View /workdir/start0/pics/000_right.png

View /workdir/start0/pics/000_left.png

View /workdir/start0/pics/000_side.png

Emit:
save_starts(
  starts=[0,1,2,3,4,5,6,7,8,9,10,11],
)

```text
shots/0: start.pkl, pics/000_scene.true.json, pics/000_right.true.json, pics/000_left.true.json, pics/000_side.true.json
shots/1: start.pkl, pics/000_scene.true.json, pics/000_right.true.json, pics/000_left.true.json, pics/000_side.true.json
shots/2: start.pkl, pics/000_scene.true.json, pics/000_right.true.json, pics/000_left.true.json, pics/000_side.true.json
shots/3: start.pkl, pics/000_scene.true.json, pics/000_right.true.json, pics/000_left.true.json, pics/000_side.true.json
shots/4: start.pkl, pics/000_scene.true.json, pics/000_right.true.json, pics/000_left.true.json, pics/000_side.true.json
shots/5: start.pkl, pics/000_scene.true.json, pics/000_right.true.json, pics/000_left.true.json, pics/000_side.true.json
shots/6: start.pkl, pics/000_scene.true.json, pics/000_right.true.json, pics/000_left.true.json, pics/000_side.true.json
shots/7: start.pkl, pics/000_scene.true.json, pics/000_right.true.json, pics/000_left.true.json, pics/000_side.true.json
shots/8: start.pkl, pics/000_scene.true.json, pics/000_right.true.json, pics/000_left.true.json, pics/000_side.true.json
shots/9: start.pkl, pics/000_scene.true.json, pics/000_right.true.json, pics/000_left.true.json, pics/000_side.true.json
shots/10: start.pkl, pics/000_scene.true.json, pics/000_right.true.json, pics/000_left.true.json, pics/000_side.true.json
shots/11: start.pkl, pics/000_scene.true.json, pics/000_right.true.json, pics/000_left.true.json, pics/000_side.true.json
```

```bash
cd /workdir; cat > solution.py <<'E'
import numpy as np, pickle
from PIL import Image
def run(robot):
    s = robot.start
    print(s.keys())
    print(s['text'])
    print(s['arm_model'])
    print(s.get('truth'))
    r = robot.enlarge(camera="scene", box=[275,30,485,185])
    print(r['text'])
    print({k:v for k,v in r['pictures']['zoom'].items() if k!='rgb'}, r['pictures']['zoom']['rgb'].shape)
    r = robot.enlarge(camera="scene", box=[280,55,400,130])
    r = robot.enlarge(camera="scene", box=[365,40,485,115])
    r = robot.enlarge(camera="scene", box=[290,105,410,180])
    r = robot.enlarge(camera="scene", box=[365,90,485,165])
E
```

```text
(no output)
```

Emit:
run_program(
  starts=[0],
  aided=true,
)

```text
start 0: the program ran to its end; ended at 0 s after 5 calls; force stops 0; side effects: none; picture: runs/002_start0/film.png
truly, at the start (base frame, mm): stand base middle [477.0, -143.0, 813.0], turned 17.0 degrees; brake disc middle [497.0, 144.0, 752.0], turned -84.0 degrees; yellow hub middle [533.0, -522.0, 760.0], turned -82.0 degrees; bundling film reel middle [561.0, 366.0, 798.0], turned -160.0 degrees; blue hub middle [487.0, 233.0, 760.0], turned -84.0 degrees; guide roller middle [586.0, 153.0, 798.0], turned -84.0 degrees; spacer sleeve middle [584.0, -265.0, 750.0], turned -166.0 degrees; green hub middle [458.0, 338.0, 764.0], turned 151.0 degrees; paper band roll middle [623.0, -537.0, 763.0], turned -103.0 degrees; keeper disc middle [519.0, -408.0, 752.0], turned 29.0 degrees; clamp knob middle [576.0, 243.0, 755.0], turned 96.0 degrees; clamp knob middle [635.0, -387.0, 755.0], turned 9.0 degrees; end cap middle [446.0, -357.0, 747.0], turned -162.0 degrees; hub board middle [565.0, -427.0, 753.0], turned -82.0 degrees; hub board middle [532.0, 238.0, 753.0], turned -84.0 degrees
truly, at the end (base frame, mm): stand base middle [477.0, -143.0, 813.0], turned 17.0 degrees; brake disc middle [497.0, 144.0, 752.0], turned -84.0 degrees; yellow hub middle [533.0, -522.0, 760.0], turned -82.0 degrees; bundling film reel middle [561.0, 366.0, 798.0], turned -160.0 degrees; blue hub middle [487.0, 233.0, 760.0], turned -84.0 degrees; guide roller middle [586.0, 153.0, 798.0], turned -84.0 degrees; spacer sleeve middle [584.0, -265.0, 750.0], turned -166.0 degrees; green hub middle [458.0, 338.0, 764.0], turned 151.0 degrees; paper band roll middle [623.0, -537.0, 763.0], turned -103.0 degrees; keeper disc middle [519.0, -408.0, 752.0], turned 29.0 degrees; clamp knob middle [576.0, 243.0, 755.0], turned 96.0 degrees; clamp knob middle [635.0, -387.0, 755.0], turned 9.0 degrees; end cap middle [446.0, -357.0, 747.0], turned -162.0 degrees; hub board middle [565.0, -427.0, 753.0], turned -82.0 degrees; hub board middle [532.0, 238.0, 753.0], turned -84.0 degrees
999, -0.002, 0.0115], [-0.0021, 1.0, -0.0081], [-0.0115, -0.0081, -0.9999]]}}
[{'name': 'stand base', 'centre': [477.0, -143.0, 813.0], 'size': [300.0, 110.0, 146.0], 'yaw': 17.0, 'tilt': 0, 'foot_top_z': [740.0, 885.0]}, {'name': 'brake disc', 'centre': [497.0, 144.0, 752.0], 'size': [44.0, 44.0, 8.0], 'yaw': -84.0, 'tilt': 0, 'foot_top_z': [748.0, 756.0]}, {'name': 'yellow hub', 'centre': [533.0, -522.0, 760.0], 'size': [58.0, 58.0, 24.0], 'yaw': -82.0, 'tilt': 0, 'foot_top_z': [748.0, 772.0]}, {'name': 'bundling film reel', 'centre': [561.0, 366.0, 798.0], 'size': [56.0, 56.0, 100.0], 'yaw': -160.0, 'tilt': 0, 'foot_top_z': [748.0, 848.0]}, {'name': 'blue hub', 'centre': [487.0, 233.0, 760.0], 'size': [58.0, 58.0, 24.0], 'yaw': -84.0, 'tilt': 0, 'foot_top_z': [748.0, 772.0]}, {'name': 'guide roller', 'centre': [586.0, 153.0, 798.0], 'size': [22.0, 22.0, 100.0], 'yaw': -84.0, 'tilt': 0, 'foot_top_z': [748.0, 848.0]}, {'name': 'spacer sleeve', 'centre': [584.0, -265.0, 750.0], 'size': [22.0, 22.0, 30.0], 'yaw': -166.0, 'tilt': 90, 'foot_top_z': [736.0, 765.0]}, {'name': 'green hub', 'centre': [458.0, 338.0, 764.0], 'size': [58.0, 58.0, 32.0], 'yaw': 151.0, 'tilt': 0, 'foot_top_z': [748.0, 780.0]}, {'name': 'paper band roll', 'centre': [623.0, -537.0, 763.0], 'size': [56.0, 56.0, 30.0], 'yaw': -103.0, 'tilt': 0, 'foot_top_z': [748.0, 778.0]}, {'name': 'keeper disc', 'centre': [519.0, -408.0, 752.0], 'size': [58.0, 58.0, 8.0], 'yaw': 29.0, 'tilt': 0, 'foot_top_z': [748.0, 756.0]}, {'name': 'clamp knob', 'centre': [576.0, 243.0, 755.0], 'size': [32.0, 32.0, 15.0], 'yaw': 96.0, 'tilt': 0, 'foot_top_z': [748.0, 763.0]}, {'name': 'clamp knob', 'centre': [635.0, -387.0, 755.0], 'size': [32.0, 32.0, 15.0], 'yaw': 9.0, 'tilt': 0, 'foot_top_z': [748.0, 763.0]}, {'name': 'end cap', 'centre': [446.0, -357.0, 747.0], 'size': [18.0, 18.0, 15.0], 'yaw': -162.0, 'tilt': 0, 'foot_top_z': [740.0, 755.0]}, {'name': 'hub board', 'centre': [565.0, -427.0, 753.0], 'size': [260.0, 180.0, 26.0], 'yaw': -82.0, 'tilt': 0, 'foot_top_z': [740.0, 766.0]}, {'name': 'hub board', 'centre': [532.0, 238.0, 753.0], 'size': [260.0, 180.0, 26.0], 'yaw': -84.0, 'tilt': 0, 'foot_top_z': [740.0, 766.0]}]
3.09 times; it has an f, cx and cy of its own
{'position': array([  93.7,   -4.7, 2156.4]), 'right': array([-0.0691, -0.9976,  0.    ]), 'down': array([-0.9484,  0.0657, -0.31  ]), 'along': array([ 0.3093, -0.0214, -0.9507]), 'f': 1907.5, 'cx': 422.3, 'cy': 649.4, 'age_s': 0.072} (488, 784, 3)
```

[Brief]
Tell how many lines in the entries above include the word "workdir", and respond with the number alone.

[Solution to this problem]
4